Page 54 of Kingdom of Ash

A wyvern soared overhead, so low its spiked, poisonous tail snapped through tent after tent.

Glennis let her arrow fly, and Dorian echoed her blow with one of his own.

A lance of solid ice, careening for the exposed, mottled chest.

Both arrow and ice spear drove home, and black blood spewed downward—before the wyvern and rider went crashing into a peak, and flipped over the cliff face.

Glennis grinned, that aged face lighting. “I struck first.” She drew another arrow. Such lightness, even in the face of an ambush.

“I wish you were my great-grandmother,” Dorian muttered, and readied his next blow. He’d have to be careful, with the Thirteen looking so much like the Yellowlegs from below.

But the Thirteen did not need his caution, or his help.

They plowed into the lines of the Yellowlegs, breaking them apart, scattering them.

The Yellowlegs might have had the advantage of surprise, but the Thirteen were masters of war.

Crochans tumbled from the skies as they were struck by brutal, spiked tails. Some not even tumbling at all as they came face-to-face with enormous maws and did not emerge again.

“Clear out!” Manon’s barked order carried over the fray. “Form lines low to the ground!”

Not an order for the Thirteen, but the Crochans.

Glennis shouted, some magic no doubt amplifying her voice, “Follow her command!”

Just like that, the Crochans fell back, forming a solid unit in the air above the tents.

They watched as Abraxos ripped the throat from a bull twice his size, and Manon fired an arrow through the rider’s face.
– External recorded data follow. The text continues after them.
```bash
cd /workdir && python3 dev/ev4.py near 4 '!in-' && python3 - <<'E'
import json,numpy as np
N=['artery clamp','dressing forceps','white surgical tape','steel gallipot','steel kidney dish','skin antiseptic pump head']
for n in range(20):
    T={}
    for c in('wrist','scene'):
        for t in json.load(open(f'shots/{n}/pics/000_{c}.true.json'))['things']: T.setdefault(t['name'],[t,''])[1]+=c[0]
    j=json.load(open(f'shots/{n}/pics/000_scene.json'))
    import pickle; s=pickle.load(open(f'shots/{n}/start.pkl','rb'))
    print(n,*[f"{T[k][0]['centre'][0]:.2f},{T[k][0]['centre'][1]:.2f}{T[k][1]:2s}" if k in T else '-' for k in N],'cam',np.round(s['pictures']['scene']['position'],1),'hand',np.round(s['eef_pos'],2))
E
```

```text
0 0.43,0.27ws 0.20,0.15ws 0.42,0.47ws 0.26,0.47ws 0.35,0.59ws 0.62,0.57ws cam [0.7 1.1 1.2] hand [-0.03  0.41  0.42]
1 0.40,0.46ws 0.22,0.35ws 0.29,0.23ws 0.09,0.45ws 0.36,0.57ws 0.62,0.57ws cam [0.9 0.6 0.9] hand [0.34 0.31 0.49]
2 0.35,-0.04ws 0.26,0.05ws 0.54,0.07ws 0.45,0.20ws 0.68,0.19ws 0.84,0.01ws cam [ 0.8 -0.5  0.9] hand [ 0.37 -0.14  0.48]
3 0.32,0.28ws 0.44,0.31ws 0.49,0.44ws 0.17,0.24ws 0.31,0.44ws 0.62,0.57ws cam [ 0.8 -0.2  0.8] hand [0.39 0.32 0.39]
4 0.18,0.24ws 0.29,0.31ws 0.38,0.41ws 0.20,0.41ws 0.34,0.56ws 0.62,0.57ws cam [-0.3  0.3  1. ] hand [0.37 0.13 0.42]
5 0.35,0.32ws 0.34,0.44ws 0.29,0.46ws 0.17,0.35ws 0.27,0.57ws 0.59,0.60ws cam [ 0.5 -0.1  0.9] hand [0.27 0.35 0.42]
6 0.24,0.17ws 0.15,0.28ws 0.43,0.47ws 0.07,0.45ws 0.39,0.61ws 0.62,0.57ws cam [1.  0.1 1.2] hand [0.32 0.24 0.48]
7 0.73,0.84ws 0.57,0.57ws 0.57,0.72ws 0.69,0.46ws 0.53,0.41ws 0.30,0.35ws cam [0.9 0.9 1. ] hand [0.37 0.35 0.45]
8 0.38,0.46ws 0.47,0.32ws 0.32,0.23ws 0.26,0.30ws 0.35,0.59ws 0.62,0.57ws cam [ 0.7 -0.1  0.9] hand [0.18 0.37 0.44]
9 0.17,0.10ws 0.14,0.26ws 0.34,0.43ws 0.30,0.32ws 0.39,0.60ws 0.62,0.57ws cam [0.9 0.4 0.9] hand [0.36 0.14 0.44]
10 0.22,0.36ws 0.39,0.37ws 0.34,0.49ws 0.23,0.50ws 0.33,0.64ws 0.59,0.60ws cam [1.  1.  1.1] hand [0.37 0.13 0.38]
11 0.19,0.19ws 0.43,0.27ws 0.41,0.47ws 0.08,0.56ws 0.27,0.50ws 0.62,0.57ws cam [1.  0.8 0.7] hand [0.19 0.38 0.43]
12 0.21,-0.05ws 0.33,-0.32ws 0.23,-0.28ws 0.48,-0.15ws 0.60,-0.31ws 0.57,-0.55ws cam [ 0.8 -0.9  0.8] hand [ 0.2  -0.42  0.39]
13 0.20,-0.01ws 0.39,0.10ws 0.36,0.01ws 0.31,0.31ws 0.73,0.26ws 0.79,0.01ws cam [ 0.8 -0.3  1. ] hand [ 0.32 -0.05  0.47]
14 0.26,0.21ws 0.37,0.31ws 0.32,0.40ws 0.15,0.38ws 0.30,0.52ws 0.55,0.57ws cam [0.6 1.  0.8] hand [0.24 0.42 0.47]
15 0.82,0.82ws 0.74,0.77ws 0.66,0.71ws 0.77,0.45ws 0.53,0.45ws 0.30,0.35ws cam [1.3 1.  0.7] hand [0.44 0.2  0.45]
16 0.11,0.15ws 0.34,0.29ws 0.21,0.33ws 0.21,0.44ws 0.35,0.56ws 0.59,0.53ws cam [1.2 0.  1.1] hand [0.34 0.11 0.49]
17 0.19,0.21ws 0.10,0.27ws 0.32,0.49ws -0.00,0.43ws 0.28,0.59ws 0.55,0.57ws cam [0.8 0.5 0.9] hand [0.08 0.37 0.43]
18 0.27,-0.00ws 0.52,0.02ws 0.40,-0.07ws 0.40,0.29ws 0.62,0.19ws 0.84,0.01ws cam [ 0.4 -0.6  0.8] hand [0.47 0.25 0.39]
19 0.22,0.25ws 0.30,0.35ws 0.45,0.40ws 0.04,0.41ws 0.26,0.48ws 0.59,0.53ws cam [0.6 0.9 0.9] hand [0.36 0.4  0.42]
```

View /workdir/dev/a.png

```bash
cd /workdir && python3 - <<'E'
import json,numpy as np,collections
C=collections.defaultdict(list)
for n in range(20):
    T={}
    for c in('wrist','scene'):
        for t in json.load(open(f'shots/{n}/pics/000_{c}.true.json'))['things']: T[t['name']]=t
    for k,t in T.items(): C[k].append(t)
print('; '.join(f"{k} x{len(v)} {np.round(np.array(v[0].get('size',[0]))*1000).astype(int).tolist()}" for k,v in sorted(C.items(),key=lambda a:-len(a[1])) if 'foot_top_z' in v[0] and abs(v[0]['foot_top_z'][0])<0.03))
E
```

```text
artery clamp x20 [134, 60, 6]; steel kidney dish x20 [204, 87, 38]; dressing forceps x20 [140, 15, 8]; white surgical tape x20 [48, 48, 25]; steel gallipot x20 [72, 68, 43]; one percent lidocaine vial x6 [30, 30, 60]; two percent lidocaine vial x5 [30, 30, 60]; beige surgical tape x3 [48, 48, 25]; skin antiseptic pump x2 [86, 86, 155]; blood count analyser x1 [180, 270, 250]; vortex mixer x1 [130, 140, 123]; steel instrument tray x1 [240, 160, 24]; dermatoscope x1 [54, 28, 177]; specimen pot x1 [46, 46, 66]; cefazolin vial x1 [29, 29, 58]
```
Watched as the green-eyed demon twins rounded up three wyverns between them and sent them crashing onto the mountainsides. Watched as Asterin’s blue mare ripped a rider from the saddle, then ripped part of the spine from the wyvern beneath her.

Each of the Thirteen marked a target with every swipe through the gathered attackers.

The Yellowlegs had no such organization.

The Yellowlegs sentinels who tried to break from the Thirteen’s path to attack the Crochans below found a wall of arrows meeting them.

The wyverns might have survived, but the riders did not.

And with a few careful maneuvers, the riderless beasts found themselves with throats cut, blood streaming as they crashed onto the nearby peaks.

Pity mingled with the fear and rage in his heart.

How many of those beasts might have been like Abraxos, had they good riders who loved them?

It was surprisingly hard to blast his magic at the wyvern who managed to sail overhead, aiming right for Glennis, another wyvern on its tail.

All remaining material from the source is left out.